Is that how Tom felt taking over from Jon Pertwee in 1974?

“When I started, one of the difficulties was that Jon, who I didn’t know – I only met him briefly for the regeneration… but I used to meet him afterwards at certain dos or in voice-over studios…” The sentence is left hanging, for the moment, as Tom changes direction: “Jon was an insufferable know-all. He was very knowledgeable, very clever, but he didn’t wear it lightly. He always knew better than you did. I can’t bear people who are certain about everything. But he was terribly easy to tease. When I discovered this chink in his armour, I would tease him mercilessly, especially if there were a lot of people there.

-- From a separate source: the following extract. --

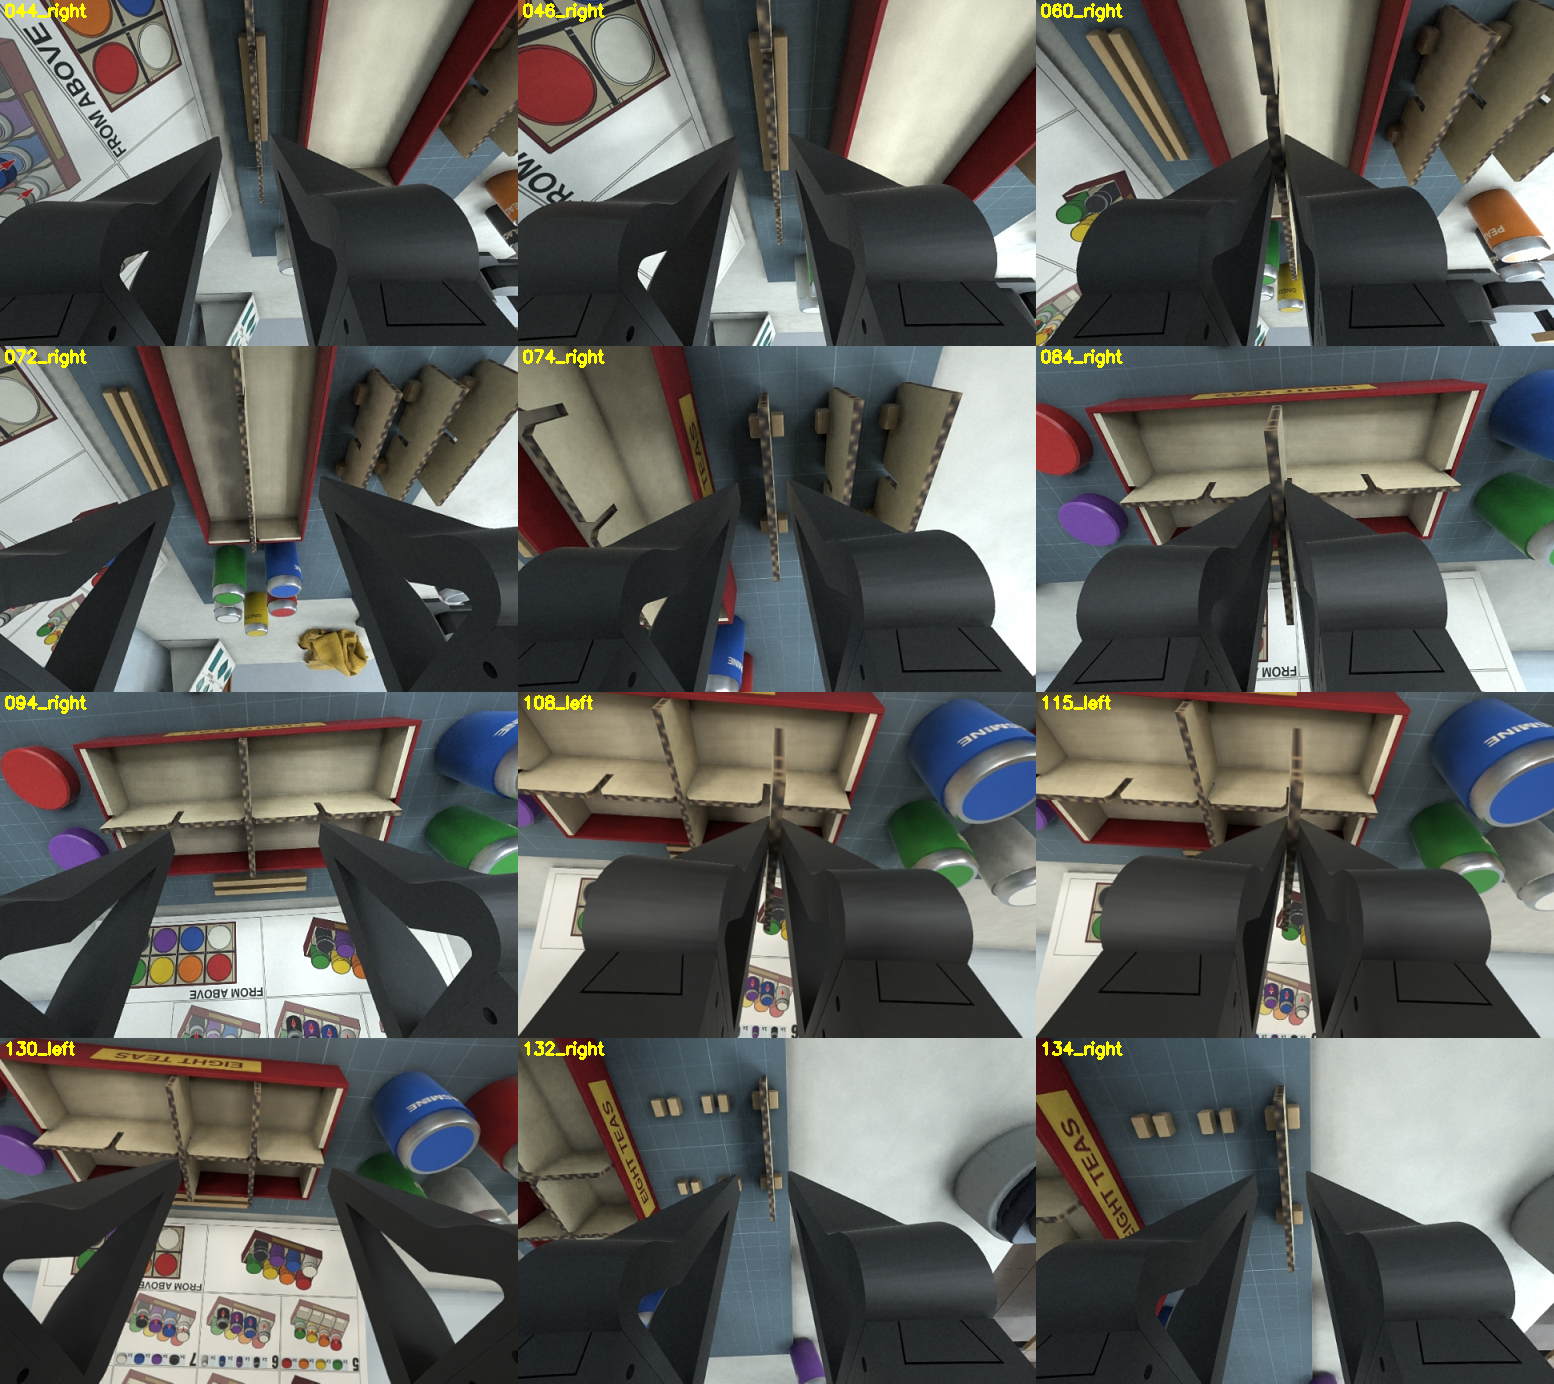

“He liked the idea of big sums of money for voiceovers, so I would say to somebody, but in Jon’s earshot, ‘Somebody offered me £15,000 for a voiceover the other day. But I turned it down, because it was going to take a whole hour!’ This wasn’t true, but I could hear Jon’s heart pounding. In fact, he died from a heart attack shortly after that. I think that’s why.

“Jon actually found it physically impossible to buy a drink, and so did Douglas Camfield [who directed Tom in 1975’s Terror of the Zygons and 1976’s The Seeds of Doom]. I was in a lift once, and I heard Jon say to Douglas, ‘Did you get away without buying one?’ He said, ‘Yes!’ Jon said, ‘Me too!’ Isn’t that amazing? They actually could not buy drinks. It’s a strange anxiety.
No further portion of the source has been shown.